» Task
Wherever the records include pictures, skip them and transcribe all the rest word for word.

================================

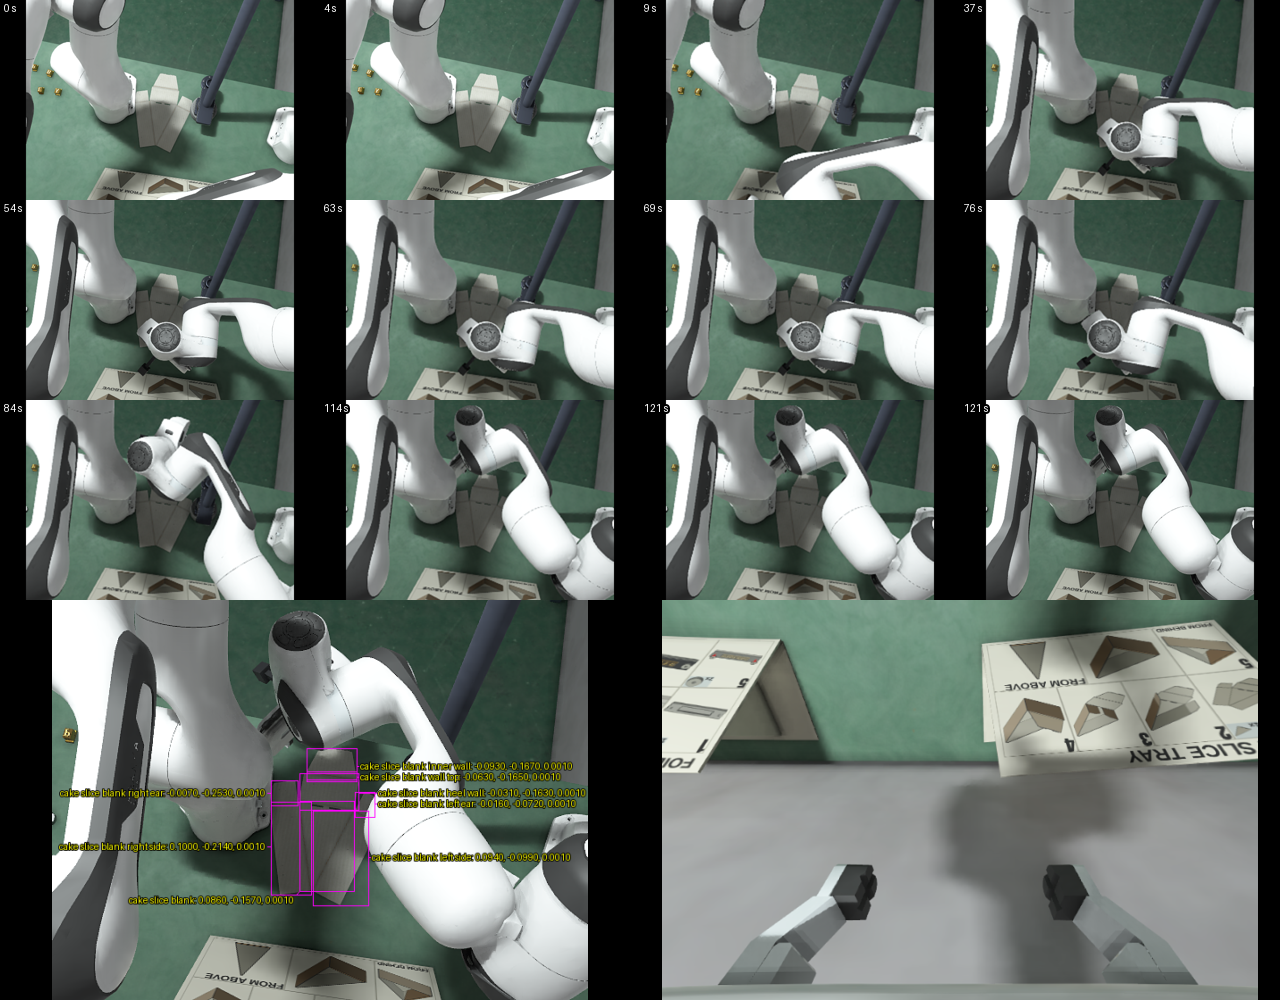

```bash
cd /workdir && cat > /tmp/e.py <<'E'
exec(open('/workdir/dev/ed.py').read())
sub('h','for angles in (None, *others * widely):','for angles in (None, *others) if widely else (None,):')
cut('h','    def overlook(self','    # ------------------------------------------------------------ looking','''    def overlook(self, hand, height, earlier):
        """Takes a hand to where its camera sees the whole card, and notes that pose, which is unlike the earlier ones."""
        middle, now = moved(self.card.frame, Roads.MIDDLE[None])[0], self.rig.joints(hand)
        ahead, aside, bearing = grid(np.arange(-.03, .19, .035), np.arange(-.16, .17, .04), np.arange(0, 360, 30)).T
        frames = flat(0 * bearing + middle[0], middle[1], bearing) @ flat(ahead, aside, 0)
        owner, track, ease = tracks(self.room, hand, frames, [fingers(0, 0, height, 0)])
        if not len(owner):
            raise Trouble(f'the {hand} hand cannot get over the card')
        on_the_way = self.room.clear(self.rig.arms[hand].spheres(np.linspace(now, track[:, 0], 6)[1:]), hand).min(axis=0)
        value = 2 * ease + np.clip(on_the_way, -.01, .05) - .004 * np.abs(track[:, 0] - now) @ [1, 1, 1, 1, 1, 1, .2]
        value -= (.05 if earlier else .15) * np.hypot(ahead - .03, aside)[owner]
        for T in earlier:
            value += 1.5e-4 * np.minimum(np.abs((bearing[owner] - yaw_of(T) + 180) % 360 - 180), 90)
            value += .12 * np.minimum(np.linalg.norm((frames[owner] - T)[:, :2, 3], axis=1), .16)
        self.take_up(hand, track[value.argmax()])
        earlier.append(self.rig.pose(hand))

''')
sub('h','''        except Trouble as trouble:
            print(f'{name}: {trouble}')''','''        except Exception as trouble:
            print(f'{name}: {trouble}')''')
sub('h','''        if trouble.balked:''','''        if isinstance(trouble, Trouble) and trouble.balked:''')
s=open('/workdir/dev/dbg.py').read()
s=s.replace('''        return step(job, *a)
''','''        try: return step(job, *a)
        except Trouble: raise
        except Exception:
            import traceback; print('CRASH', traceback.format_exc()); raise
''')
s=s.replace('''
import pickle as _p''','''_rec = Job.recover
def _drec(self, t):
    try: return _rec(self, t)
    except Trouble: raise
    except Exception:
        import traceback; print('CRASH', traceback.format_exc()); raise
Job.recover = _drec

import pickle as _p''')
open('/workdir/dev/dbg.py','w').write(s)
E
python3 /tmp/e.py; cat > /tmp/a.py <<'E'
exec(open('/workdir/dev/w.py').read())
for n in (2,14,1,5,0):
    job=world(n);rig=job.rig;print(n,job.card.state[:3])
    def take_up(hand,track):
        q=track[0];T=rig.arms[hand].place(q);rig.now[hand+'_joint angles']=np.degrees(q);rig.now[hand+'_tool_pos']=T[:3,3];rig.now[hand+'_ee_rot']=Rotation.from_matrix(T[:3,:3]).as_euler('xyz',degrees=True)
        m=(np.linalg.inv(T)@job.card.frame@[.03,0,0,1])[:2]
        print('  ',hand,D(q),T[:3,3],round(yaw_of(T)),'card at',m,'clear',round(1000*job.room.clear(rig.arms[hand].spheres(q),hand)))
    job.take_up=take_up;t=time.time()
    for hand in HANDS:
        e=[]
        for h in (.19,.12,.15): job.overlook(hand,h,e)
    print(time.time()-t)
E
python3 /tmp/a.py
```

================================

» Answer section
```bash
cd /workdir && cat > /tmp/e.py <<'E'
exec(open('/workdir/dev/ed.py').read())
sub('h','for angles in (None, *others * widely):','for angles in (None, *others) if widely else (None,):')
cut('h','    def overlook(self','    # ------------------------------------------------------------ looking','''    def overlook(self, hand, height, earlier):
        """Takes a hand to where its camera sees the whole card, and notes that pose, which is unlike the earlier ones."""
        middle, now = moved(self.card.frame, Roads.MIDDLE[None])[0], self.rig.joints(hand)
        ahead, aside, bearing = grid(np.arange(-.03, .19, .035), np.arange(-.16, .17, .04), np.arange(0, 360, 30)).T
        frames = flat(0 * bearing + middle[0], middle[1], bearing) @ flat(ahead, aside, 0)
        owner, track, ease = tracks(self.room, hand, frames, [fingers(0, 0, height, 0)])
        if not len(owner):
            raise Trouble(f'the {hand} hand cannot get over the card')
        on_the_way = self.room.clear(self.rig.arms[hand].spheres(np.linspace(now, track[:, 0], 6)[1:]), hand).min(axis=0)
        value = 2 * ease + np.clip(on_the_way, -.01, .05) - .004 * np.abs(track[:, 0] - now) @ [1, 1, 1, 1, 1, 1, .2]
        value -= (.05 if earlier else .15) * np.hypot(ahead - .03, aside)[owner]
        for T in earlier:
            value += 1.5e-4 * np.minimum(np.abs((bearing[owner] - yaw_of(T) + 180) % 360 - 180), 90)
            value += .12 * np.minimum(np.linalg.norm((frames[owner] - T)[:, :2, 3], axis=1), .16)
        self.take_up(hand, track[value.argmax()])
        earlier.append(self.rig.pose(hand))

''')
sub('h','''        except Trouble as trouble:
            print(f'{name}: {trouble}')''','''        except Exception as trouble:
            print(f'{name}: {trouble}')''')
sub('h','''        if trouble.balked:''','''        if isinstance(trouble, Trouble) and trouble.balked:''')
s=open('/workdir/dev/dbg.py').read()
s=s.replace('''        return step(job, *a)
''','''        try: return step(job, *a)
        except Trouble: raise
        except Exception:
            import traceback; print('CRASH', traceback.format_exc()); raise
''')
s=s.replace('''
import pickle as _p''','''_rec = Job.recover
def _drec(self, t):
    try: return _rec(self, t)
    except Trouble: raise
    except Exception:
        import traceback; print('CRASH', traceback.format_exc()); raise
Job.recover = _drec

import pickle as _p''')
open('/workdir/dev/dbg.py','w').write(s)
E
python3 /tmp/e.py; cat > /tmp/a.py <<'E'
exec(open('/workdir/dev/w.py').read())
for n in (2,14,1,5,0):
    job=world(n);rig=job.rig;print(n,job.card.state[:3])
    def take_up(hand,track):
        q=track[0];T=rig.arms[hand].place(q);rig.now[hand+'_joint angles']=np.degrees(q);rig.now[hand+'_tool_pos']=T[:3,3];rig.now[hand+'_ee_rot']=Rotation.from_matrix(T[:3,:3]).as_euler('xyz',degrees=True)
        m=(np.linalg.inv(T)@job.card.frame@[.03,0,0,1])[:2]
        print('  ',hand,D(q),T[:3,3],round(yaw_of(T)),'card at',m,'clear',round(1000*job.room.clear(rig.arms[hand].spheres(q),hand)))
    job.take_up=take_up;t=time.time()
    for hand in HANDS:
        e=[]
        for h in (.19,.12,.15): job.overlook(hand,h,e)
    print(time.time()-t)
E
python3 /tmp/a.py
```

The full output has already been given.